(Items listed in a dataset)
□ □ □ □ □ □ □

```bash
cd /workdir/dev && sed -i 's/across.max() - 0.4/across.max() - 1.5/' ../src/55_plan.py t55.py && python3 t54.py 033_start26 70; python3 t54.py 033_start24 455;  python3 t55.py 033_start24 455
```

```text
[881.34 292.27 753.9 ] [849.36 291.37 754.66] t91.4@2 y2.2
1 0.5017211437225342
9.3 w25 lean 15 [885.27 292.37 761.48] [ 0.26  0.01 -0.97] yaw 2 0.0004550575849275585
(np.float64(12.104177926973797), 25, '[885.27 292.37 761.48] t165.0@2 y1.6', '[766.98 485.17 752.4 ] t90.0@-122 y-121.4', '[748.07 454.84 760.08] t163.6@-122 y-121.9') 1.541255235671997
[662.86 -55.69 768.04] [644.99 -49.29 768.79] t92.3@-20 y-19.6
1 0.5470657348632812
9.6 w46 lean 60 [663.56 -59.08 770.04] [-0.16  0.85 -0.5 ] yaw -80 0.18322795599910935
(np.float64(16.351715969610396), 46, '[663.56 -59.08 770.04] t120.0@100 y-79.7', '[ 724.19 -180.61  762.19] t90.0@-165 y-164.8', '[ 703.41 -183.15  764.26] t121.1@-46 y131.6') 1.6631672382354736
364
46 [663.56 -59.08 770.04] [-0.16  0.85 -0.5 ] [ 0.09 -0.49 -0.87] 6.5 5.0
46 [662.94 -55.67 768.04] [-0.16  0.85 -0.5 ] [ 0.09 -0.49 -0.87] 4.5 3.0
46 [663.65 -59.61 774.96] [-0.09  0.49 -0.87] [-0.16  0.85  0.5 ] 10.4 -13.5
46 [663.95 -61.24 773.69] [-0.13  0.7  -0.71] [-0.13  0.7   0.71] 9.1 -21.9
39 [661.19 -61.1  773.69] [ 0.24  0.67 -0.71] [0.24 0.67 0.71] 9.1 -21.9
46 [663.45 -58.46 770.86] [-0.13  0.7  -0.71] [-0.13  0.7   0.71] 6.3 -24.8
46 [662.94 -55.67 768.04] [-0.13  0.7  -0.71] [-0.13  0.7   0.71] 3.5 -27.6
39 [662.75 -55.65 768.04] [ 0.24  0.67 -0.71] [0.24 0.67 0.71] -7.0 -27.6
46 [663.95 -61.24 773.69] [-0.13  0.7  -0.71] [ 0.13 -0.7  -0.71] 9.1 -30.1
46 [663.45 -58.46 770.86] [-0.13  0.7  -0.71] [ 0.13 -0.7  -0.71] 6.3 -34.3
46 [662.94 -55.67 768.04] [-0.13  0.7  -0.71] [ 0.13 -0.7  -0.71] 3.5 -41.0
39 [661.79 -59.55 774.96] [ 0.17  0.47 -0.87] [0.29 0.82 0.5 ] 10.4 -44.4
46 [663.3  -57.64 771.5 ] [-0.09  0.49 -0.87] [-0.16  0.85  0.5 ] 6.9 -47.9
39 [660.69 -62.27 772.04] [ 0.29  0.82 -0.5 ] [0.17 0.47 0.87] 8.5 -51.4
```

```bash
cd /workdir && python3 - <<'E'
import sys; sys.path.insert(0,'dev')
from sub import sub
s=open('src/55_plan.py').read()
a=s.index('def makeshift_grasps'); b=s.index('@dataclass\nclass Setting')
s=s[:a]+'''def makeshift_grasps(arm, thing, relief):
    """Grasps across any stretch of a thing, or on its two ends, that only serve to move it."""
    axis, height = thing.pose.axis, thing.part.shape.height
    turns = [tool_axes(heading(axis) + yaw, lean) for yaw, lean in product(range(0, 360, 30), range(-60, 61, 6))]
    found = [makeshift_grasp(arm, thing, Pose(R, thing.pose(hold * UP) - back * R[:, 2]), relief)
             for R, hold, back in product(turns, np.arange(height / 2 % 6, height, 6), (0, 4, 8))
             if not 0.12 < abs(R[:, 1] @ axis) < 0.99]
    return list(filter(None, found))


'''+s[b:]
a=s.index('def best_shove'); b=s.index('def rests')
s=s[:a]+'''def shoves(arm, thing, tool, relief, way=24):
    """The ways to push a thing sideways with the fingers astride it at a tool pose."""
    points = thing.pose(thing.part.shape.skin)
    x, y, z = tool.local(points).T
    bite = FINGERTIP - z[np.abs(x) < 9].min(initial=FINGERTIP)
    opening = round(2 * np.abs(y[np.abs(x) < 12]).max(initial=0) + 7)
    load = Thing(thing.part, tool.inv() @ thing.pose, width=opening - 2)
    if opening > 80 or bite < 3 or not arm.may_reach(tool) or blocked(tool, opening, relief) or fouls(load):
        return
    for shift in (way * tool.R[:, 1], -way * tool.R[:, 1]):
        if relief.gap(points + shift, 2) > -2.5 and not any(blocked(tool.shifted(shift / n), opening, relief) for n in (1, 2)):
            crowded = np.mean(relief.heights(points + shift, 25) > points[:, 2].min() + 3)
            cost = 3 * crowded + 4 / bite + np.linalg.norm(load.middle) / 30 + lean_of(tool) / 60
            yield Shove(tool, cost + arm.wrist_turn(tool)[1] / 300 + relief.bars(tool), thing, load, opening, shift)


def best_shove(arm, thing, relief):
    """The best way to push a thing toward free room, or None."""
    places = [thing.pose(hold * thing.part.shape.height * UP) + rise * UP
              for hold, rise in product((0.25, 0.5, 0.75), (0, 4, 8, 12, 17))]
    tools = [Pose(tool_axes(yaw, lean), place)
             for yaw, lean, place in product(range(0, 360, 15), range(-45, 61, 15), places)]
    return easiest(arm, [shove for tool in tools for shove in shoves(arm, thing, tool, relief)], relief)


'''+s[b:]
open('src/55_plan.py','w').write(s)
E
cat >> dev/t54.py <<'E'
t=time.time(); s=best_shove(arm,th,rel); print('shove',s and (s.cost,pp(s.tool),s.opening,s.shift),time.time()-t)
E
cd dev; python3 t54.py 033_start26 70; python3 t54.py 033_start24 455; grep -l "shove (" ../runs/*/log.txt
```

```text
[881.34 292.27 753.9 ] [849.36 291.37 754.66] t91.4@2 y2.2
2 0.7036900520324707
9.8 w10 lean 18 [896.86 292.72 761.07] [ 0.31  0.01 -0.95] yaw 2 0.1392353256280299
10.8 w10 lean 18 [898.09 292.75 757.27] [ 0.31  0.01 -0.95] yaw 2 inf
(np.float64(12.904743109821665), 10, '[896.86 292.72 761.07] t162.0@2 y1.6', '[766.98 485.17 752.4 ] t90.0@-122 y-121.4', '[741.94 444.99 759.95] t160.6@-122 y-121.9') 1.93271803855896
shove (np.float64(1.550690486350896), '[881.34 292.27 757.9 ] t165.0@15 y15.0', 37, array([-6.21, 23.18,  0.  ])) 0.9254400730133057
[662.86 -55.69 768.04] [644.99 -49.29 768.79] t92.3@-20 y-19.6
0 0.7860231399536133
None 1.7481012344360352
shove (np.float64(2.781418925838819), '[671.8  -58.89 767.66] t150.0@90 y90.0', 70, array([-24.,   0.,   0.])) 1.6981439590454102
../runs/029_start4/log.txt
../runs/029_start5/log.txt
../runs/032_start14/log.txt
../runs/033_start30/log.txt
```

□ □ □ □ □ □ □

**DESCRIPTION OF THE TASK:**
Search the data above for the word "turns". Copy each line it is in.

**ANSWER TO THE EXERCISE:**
    turns = [tool_axes(heading(axis) + yaw, lean) for yaw, lean in product(range(0, 360, 30), range(-60, 61, 6))]
             for R, hold, back in product(turns, np.arange(height / 2 % 6, height, 6), (0, 4, 8))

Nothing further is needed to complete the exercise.